В 89 году мы эмигрировали и часто виделись в Нью-Йорке на общих тусовках, в «Самоваре» у Романа Каплана, на выступлениях гостей из Питера, которых обычно представлял Довлатов, на вернисажах.
Я делал рисунки к его материалам в газете. (Он повторял там свои выступления на радио). Он всегда звонил и благодарил меня.
Мы думали сделать с ним совместную книжку. У меня накопилось множество шаржей на актеров, писателей, художников — российских, американских, французов, итальянцев. Сергей начал придумывать смешные, остроумные, изящные подписи…
В конце июля 90-го года он позвонил, поздравил меня с днем рождения. Мы с женой долго уговаривали его приехать, было много знакомых — нью-йоркских и из Питера.

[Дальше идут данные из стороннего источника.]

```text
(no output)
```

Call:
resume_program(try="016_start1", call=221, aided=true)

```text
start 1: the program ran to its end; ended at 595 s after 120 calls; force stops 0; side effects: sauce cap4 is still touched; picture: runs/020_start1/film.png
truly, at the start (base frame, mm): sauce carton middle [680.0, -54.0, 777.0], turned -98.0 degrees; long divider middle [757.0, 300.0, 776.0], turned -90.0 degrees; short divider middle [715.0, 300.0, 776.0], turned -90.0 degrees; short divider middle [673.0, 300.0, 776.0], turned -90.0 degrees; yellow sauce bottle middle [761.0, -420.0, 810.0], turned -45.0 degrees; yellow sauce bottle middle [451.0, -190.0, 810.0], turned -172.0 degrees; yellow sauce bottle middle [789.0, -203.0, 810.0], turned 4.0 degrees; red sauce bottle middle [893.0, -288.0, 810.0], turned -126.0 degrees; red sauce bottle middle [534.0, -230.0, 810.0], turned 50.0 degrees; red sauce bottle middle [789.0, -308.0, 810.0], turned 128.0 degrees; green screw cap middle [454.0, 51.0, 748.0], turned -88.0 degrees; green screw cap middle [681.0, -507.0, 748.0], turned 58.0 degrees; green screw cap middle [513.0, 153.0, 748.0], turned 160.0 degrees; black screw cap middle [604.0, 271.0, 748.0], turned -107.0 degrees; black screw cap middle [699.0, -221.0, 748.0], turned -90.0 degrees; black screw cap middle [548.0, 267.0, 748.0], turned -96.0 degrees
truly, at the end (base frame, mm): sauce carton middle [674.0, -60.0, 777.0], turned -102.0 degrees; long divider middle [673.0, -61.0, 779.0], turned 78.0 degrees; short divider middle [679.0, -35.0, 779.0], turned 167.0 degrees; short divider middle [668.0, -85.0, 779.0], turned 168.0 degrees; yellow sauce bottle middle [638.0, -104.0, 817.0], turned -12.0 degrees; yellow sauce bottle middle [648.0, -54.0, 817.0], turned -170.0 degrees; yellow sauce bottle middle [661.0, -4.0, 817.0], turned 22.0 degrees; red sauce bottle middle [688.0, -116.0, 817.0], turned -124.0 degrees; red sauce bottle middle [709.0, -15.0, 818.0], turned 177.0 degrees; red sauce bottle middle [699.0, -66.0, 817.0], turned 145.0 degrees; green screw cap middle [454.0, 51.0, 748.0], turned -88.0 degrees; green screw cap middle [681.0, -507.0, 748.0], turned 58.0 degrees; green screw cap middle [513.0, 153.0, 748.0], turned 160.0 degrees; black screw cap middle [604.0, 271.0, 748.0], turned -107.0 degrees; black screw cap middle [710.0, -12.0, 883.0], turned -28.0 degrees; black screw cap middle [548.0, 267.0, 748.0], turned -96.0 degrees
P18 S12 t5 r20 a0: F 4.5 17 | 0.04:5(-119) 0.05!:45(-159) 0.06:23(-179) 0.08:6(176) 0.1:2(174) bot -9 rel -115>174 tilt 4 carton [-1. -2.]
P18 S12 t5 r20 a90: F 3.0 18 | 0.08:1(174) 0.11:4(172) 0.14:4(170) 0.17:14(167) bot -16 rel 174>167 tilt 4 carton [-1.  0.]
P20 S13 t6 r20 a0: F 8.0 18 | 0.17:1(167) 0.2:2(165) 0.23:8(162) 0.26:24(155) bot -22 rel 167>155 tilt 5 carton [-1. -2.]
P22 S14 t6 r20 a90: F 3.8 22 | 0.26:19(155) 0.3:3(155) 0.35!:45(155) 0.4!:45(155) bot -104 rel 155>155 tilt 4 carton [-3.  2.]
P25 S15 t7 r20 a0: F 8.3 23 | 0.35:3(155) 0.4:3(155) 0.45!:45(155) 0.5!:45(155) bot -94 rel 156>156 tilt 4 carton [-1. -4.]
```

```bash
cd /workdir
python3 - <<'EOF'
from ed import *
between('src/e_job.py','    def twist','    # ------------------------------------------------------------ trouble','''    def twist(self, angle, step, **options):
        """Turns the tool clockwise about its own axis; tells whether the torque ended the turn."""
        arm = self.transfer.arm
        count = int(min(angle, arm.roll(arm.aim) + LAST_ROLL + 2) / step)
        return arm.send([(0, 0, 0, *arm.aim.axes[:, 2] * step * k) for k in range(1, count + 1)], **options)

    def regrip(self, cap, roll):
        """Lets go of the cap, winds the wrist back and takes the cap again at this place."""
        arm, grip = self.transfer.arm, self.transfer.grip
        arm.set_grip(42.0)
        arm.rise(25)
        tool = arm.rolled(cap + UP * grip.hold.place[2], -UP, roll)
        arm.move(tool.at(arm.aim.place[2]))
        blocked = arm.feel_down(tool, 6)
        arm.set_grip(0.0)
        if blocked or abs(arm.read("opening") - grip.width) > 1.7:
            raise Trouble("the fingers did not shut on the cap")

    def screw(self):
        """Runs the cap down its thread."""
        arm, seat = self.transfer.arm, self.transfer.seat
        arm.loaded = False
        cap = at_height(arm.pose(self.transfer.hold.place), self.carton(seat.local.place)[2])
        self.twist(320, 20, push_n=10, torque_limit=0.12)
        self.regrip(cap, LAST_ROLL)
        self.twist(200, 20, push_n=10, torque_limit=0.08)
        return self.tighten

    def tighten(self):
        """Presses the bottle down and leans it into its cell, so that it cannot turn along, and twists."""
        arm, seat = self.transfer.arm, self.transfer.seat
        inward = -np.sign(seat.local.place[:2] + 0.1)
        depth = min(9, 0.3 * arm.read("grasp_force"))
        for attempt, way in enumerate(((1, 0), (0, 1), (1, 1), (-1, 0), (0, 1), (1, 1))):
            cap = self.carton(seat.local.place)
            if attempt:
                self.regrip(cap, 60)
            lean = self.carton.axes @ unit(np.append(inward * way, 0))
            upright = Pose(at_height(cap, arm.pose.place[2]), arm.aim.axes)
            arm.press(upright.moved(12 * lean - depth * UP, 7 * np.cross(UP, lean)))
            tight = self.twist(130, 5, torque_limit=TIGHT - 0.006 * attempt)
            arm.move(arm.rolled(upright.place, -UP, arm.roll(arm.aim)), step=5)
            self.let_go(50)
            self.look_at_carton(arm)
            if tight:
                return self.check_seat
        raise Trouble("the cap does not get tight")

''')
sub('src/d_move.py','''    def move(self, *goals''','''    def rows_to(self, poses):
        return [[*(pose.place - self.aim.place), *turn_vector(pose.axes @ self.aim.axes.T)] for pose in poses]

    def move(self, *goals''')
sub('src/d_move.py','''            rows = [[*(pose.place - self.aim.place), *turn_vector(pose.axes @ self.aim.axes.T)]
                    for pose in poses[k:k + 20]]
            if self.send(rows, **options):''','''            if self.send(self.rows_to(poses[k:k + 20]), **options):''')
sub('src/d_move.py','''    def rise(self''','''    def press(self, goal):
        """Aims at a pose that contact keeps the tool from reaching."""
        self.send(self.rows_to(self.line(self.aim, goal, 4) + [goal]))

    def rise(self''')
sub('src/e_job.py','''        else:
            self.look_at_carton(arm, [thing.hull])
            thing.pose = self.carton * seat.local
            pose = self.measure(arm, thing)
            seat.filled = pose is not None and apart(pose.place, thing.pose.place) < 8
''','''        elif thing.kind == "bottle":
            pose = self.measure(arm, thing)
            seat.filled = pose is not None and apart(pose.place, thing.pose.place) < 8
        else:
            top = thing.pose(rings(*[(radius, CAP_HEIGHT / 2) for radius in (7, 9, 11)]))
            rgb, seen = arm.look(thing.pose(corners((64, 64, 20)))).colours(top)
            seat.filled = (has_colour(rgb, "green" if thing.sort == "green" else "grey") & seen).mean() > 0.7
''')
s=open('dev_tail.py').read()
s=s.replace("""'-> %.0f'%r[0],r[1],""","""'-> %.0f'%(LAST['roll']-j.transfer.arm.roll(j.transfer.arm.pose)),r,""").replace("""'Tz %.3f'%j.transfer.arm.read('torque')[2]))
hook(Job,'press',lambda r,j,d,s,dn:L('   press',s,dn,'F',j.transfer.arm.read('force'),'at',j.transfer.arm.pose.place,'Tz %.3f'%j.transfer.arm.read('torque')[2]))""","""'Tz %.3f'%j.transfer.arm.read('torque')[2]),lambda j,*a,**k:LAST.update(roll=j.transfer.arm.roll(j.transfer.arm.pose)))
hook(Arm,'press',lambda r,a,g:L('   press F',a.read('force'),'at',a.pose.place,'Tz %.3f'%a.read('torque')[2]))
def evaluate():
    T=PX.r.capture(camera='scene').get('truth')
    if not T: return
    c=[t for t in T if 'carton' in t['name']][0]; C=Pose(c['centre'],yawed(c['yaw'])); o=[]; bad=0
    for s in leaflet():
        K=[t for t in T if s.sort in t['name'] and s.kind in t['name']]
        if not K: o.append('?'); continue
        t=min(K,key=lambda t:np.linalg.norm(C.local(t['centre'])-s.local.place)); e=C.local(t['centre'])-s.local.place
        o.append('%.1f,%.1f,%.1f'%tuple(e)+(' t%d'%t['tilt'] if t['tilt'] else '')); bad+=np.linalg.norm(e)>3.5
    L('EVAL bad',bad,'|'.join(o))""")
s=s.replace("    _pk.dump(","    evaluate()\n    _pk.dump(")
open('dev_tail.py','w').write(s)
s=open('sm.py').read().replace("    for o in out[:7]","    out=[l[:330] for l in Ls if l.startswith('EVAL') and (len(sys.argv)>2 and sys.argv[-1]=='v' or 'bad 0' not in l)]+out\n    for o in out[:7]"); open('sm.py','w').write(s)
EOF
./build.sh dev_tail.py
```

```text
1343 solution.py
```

Но он ехал на дачу к Лене и сыну Коле.
«Я боюсь, что у тебя выпью и начнется запой…»
…Запой начался через месяц.
А после смерти началась всероссийская слава Сергея Довлатова.
Печатались книги огромными для тогдашней России тиражами (общий тираж 4 томника — 250 тысяч), ставились фильмы, спектакли, издательства судились за право издания собрания сочинений.
И сразу же «мутным потоком» хлынули воспоминания его «друзей-приятелей», многих из них он вообще не знал (книга «Ножик Довлатова» начинается фразой: «Я никогда не видел Довлатова…»), а некоторых и знать не хотел, что очевидно из изданной переписки с Игорем Ефимовым.